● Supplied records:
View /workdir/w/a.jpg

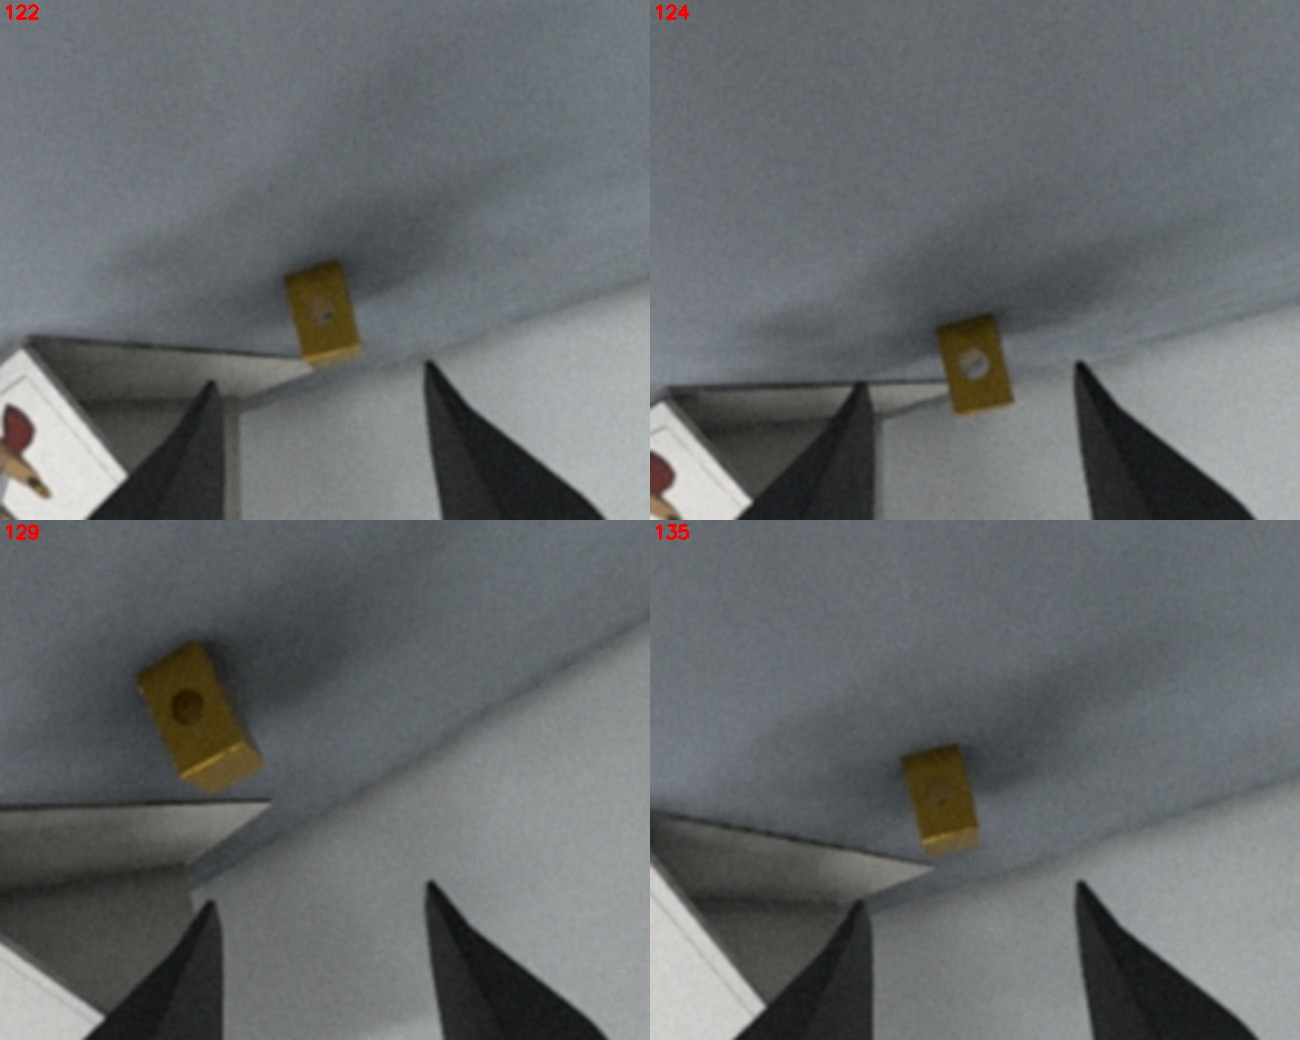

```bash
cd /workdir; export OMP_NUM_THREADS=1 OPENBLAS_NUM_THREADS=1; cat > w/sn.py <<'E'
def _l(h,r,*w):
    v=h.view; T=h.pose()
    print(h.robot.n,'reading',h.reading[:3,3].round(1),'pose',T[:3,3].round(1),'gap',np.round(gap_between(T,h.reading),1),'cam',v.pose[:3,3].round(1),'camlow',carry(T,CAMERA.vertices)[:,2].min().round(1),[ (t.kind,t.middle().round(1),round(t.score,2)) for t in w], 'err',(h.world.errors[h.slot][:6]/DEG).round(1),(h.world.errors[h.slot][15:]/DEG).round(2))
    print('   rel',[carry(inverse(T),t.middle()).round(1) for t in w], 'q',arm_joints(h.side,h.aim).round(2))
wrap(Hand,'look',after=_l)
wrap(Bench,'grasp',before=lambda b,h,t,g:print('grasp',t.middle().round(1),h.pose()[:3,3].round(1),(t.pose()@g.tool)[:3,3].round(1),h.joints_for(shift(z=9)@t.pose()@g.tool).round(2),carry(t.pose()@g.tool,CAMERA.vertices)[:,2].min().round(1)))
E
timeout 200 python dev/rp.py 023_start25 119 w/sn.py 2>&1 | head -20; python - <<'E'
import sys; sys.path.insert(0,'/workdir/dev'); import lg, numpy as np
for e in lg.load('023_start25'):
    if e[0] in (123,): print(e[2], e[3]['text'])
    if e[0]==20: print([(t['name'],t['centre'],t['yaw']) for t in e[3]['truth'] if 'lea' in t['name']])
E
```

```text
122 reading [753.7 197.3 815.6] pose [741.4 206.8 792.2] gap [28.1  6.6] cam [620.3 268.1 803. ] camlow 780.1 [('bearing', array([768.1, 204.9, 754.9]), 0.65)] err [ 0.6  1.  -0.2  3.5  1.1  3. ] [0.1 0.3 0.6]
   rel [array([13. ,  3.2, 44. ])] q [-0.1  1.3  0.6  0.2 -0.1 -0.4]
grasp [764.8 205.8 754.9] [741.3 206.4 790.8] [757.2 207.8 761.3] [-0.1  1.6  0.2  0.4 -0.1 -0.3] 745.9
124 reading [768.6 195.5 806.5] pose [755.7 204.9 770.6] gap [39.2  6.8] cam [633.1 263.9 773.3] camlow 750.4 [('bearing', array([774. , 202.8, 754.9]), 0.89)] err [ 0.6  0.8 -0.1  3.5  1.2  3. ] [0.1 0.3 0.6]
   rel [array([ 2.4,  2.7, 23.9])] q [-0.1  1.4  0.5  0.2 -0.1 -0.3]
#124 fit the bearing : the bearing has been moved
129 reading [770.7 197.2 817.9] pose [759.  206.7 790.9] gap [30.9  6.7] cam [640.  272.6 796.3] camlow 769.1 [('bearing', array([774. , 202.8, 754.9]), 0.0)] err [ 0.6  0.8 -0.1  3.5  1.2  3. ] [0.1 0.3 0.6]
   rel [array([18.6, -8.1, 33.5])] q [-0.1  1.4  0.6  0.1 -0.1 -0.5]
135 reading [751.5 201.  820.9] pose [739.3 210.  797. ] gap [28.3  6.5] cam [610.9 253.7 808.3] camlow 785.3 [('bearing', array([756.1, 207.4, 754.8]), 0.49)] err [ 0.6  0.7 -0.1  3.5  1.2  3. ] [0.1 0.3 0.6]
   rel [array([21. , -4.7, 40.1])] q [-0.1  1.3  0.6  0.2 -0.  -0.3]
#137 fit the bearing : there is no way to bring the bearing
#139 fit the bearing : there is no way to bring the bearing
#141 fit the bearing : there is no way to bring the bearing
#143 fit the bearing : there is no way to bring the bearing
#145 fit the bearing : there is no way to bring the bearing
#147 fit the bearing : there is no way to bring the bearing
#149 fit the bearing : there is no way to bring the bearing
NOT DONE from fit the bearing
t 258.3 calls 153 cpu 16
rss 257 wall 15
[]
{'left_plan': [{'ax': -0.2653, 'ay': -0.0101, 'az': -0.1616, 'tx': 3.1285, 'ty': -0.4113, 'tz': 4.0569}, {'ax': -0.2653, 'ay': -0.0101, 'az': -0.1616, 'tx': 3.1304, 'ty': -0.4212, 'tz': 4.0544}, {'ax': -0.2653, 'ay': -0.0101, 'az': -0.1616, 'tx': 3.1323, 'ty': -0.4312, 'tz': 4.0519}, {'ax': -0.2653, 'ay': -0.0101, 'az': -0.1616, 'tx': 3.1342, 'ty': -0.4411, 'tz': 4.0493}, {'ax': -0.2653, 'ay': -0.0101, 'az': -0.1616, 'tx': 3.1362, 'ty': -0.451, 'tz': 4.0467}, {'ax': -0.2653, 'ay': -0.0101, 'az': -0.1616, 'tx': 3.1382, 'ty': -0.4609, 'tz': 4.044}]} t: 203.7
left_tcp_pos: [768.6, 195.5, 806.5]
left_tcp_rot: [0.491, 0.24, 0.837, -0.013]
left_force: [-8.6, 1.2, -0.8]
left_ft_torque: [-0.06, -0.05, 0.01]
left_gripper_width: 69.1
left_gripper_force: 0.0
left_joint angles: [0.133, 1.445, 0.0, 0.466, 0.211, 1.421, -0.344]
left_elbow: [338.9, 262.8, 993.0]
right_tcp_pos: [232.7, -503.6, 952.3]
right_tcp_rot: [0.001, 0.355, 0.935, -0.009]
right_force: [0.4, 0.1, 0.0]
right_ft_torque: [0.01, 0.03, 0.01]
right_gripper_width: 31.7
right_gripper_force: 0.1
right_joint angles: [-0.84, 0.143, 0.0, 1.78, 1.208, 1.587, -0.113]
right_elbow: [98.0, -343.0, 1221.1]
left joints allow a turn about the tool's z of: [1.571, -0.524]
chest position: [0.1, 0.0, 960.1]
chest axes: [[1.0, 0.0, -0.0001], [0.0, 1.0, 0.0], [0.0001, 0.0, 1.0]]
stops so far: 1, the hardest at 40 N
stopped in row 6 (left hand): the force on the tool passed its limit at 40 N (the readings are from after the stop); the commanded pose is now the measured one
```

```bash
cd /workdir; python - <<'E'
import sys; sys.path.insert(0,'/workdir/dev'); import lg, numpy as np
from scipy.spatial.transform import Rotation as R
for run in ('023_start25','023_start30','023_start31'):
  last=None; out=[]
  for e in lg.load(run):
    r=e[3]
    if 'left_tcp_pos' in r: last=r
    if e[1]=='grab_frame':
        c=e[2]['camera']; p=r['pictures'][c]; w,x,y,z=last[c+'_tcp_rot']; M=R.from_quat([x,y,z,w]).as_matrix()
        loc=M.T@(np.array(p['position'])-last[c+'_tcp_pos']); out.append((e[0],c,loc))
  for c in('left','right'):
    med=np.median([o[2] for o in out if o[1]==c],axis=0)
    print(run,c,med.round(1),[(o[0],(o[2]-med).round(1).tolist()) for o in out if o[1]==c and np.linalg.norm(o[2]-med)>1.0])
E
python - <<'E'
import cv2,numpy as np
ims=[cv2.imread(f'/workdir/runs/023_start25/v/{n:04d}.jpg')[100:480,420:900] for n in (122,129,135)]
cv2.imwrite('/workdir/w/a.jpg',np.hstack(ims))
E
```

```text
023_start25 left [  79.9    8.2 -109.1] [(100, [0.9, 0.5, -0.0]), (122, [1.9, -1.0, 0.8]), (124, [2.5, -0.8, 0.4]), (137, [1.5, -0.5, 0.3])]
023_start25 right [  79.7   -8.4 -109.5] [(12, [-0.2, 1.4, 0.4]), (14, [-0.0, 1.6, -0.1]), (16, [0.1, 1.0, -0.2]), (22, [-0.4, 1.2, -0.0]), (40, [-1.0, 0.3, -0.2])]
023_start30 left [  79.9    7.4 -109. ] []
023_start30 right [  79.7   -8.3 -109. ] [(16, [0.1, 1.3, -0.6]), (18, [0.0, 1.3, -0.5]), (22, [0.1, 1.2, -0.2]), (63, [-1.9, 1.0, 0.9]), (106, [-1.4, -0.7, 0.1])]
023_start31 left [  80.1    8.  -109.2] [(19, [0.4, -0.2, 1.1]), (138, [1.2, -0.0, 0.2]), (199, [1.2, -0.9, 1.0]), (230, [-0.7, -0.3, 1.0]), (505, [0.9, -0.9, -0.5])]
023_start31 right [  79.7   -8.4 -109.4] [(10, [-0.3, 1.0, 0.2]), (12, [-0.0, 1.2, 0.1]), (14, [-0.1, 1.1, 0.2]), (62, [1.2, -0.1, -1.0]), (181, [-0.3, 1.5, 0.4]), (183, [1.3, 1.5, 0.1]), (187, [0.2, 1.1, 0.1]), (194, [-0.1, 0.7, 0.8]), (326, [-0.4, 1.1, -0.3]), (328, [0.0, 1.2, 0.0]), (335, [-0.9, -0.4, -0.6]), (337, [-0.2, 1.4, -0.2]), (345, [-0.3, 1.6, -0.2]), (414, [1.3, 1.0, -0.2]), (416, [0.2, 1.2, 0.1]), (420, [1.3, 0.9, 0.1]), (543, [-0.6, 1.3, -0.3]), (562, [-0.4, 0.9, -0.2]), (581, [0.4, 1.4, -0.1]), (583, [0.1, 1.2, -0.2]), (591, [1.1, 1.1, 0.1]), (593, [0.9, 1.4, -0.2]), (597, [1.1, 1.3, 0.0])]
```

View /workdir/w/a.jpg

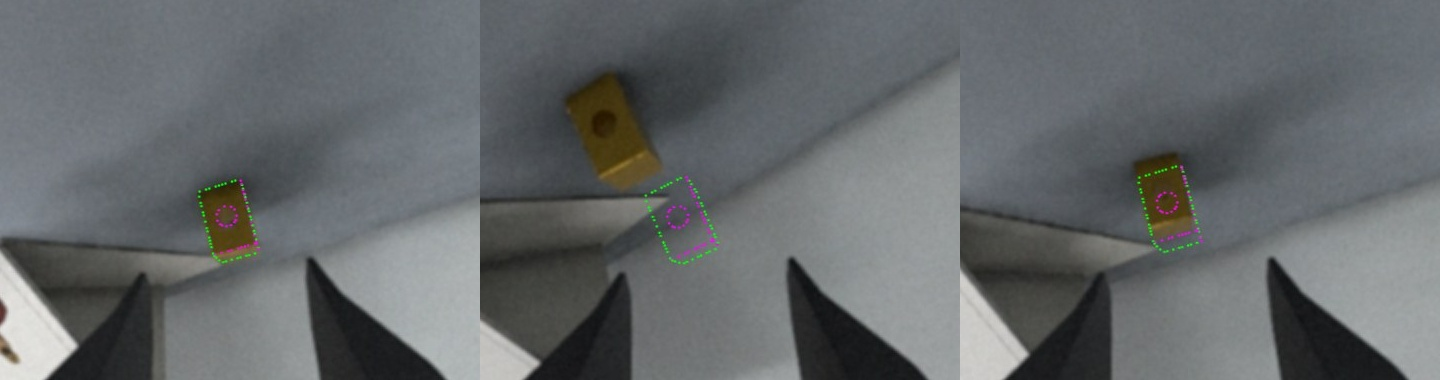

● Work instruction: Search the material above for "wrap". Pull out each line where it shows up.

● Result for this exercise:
wrap(Hand,'look',after=_l)
wrap(Bench,'grasp',before=lambda b,h,t,g:print('grasp',t.middle().round(1),h.pose()[:3,3].round(1),(t.pose()@g.tool)[:3,3].round(1),h.joints_for(shift(z=9)@t.pose()@g.tool).round(2),carry(t.pose()@g.tool,CAMERA.vertices)[:,2].min().round(1)))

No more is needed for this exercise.